In two days I will begin the journey of becoming an Acroyoga teacher with my first immersion. Truthfully, I have been trying not to think about it much. This training has been de railed twice now ( once because of my attack and then again because I had to have surgery for my endometriosis) and so I almost haven't wanted to jinx this one. But I'm finally here and I think it's actually going to happen!

There is a little fear that's turning slowly into excitement about the whole thing. Acroyoga is still relatively new to me and requires a lot of trust in yourself and the people around you. It's also pretty physically demanding. Between my recent three week cold (Blerg) and planning a wedding (double Blerg- the wedding planning, not the prospect of marriage) yoga has fallen by the way side a bit this month, I'm ashamed to admit. But I am ready to jump in.

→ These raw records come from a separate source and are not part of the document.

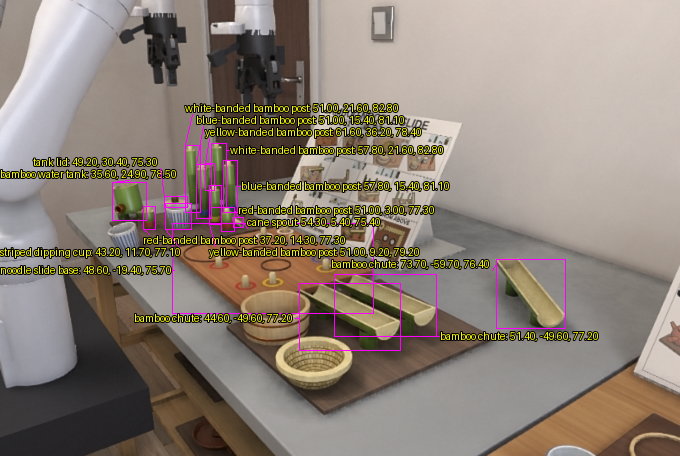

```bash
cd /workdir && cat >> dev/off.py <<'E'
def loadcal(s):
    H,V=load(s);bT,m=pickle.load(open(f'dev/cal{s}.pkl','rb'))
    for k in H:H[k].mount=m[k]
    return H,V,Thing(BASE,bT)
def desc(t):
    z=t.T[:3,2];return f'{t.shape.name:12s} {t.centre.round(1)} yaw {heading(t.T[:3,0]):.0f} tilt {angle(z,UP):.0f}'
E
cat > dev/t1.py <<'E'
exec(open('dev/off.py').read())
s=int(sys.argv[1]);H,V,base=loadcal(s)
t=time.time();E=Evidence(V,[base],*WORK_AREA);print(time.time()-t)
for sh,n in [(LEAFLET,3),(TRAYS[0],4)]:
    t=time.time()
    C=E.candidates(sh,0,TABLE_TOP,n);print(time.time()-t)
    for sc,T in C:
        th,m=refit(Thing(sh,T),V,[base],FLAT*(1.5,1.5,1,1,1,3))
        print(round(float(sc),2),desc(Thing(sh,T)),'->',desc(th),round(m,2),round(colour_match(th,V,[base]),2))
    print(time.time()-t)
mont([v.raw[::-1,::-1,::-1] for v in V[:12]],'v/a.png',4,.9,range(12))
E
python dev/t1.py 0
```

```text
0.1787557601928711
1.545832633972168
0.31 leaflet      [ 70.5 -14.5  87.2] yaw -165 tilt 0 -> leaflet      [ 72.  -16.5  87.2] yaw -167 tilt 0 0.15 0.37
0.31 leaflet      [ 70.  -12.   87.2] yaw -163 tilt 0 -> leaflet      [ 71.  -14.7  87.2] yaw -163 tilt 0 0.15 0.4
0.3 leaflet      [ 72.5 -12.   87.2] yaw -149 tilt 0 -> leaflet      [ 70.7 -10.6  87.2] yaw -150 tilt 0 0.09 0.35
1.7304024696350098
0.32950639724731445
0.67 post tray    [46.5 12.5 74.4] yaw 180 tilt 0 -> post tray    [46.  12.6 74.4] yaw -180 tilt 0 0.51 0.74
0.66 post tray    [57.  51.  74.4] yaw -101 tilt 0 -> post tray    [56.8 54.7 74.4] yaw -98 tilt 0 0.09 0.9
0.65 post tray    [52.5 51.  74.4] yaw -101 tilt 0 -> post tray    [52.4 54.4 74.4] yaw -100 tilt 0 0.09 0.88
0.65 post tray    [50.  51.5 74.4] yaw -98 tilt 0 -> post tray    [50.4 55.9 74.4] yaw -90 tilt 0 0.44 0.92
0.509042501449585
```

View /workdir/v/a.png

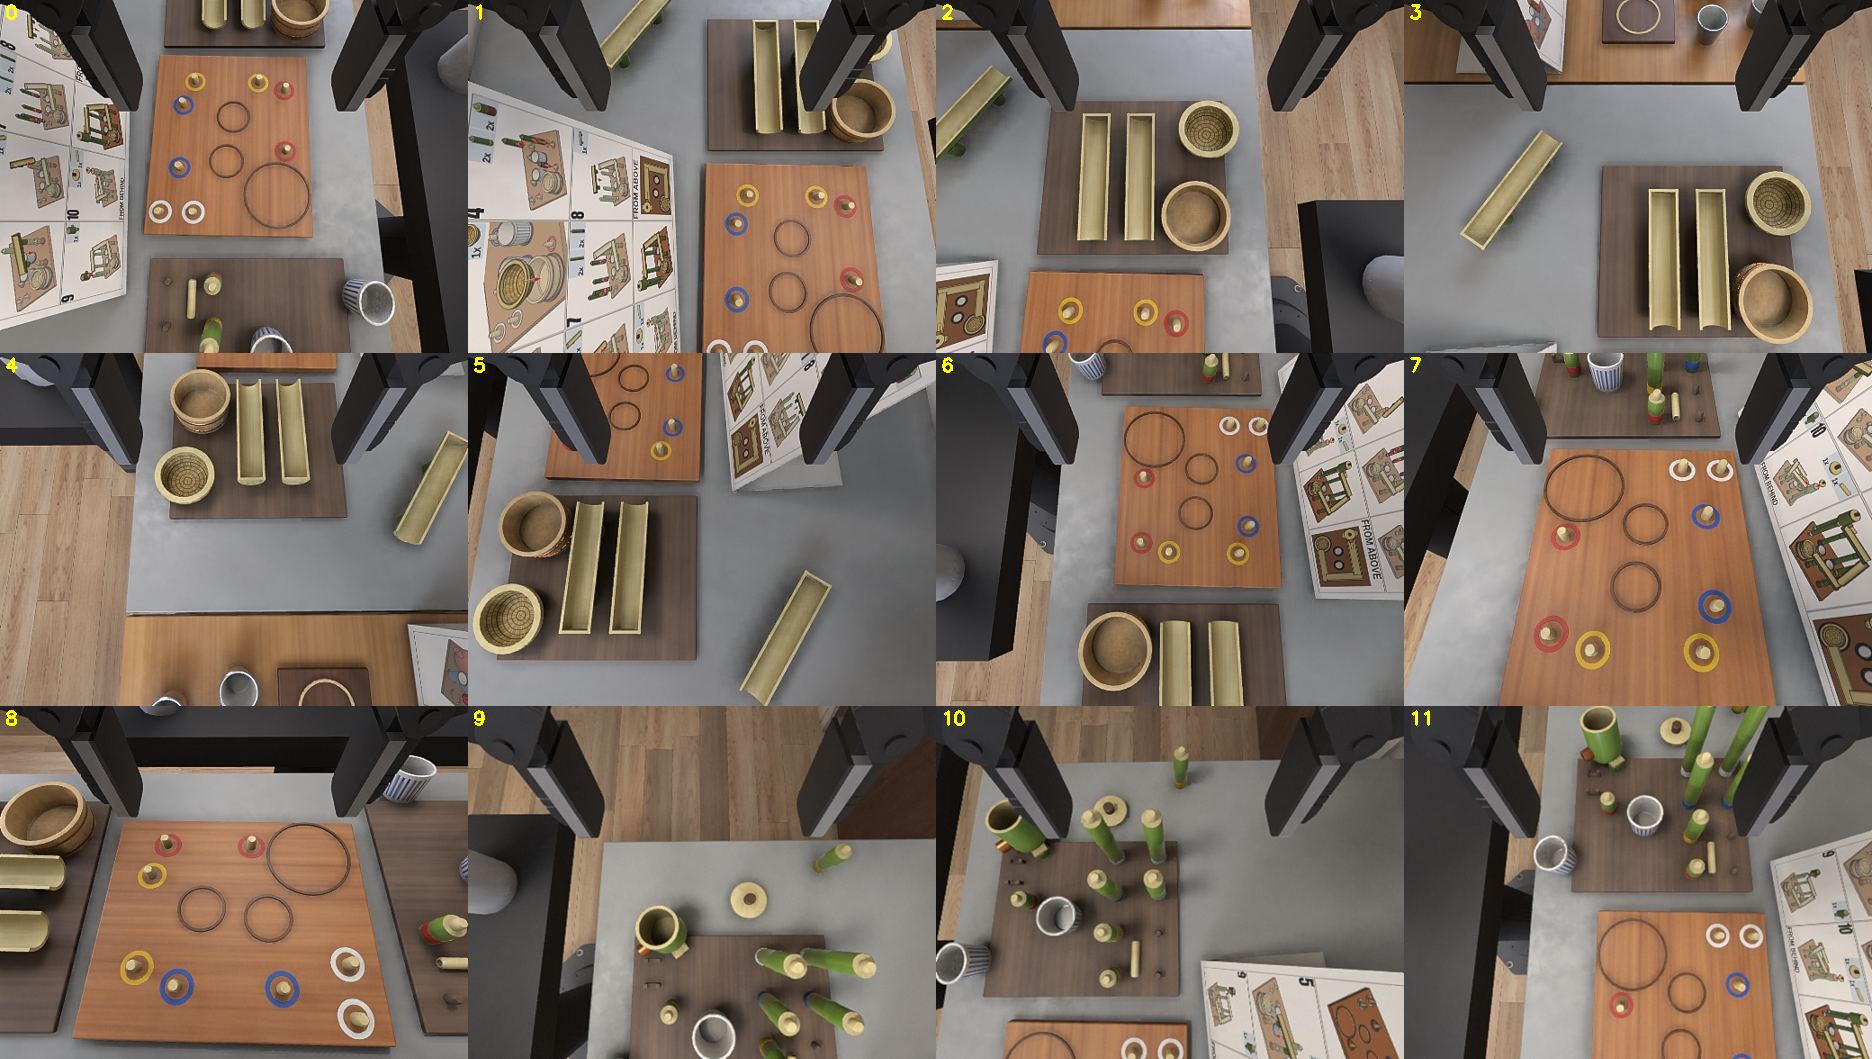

And I am handling it the best way I know how, without expectation. Tomorrow I will wake up with nothing to do but meander in the city and feed myself. Easy. It's a yogi idea, this letting go of expectations, it's goes hand in hand with non attachment, and it's very hard. But I'm in it this time. I don't expect anything from this trip or this training. I don't need anything from it. This way I can fully experience whatever it all turns out to be with without the tint of my "stuff".

I'll let you know how it goes!


- Posted using BlogPress from my iPhone

1 comment:

  1. Youre in NYC with Stephanie Nielson right now! :) You will have a wonderful time, and you will do great and bring home so much in terms of ideas and experiences.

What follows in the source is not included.